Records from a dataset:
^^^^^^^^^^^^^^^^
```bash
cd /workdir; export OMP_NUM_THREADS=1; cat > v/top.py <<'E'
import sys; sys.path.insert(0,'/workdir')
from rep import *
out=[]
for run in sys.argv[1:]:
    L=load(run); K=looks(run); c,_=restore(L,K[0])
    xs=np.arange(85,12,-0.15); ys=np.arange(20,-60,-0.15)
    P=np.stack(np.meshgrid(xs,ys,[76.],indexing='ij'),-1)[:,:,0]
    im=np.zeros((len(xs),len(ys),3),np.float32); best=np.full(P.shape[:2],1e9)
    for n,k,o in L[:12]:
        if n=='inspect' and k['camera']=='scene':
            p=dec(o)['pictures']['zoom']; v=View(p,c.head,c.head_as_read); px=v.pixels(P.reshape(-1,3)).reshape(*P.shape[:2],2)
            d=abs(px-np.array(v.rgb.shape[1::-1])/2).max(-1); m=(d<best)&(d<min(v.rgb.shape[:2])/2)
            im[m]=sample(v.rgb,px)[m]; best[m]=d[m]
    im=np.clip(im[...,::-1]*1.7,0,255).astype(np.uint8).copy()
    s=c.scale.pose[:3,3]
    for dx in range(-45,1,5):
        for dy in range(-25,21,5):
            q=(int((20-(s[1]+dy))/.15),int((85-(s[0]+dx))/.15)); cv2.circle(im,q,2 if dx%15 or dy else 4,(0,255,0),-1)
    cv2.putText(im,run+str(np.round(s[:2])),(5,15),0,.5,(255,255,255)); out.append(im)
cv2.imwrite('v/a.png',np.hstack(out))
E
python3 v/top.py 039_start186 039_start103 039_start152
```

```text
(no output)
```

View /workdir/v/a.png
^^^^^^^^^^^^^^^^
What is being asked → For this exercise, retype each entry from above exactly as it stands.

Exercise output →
```bash
cd /workdir; export OMP_NUM_THREADS=1; cat > v/top.py <<'E'
import sys; sys.path.insert(0,'/workdir')
from rep import *
out=[]
for run in sys.argv[1:]:
    L=load(run); K=looks(run); c,_=restore(L,K[0])
    xs=np.arange(85,12,-0.15); ys=np.arange(20,-60,-0.15)
    P=np.stack(np.meshgrid(xs,ys,[76.],indexing='ij'),-1)[:,:,0]
    im=np.zeros((len(xs),len(ys),3),np.float32); best=np.full(P.shape[:2],1e9)
    for n,k,o in L[:12]:
        if n=='inspect' and k['camera']=='scene':
            p=dec(o)['pictures']['zoom']; v=View(p,c.head,c.head_as_read); px=v.pixels(P.reshape(-1,3)).reshape(*P.shape[:2],2)
            d=abs(px-np.array(v.rgb.shape[1::-1])/2).max(-1); m=(d<best)&(d<min(v.rgb.shape[:2])/2)
            im[m]=sample(v.rgb,px)[m]; best[m]=d[m]
    im=np.clip(im[...,::-1]*1.7,0,255).astype(np.uint8).copy()
    s=c.scale.pose[:3,3]
    for dx in range(-45,1,5):
        for dy in range(-25,21,5):
            q=(int((20-(s[1]+dy))/.15),int((85-(s[0]+dx))/.15)); cv2.circle(im,q,2 if dx%15 or dy else 4,(0,255,0),-1)
    cv2.putText(im,run+str(np.round(s[:2])),(5,15),0,.5,(255,255,255)); out.append(im)
cv2.imwrite('v/a.png',np.hstack(out))
E
python3 v/top.py 039_start186 039_start103 039_start152
```

```text
(no output)
```

View /workdir/v/a.png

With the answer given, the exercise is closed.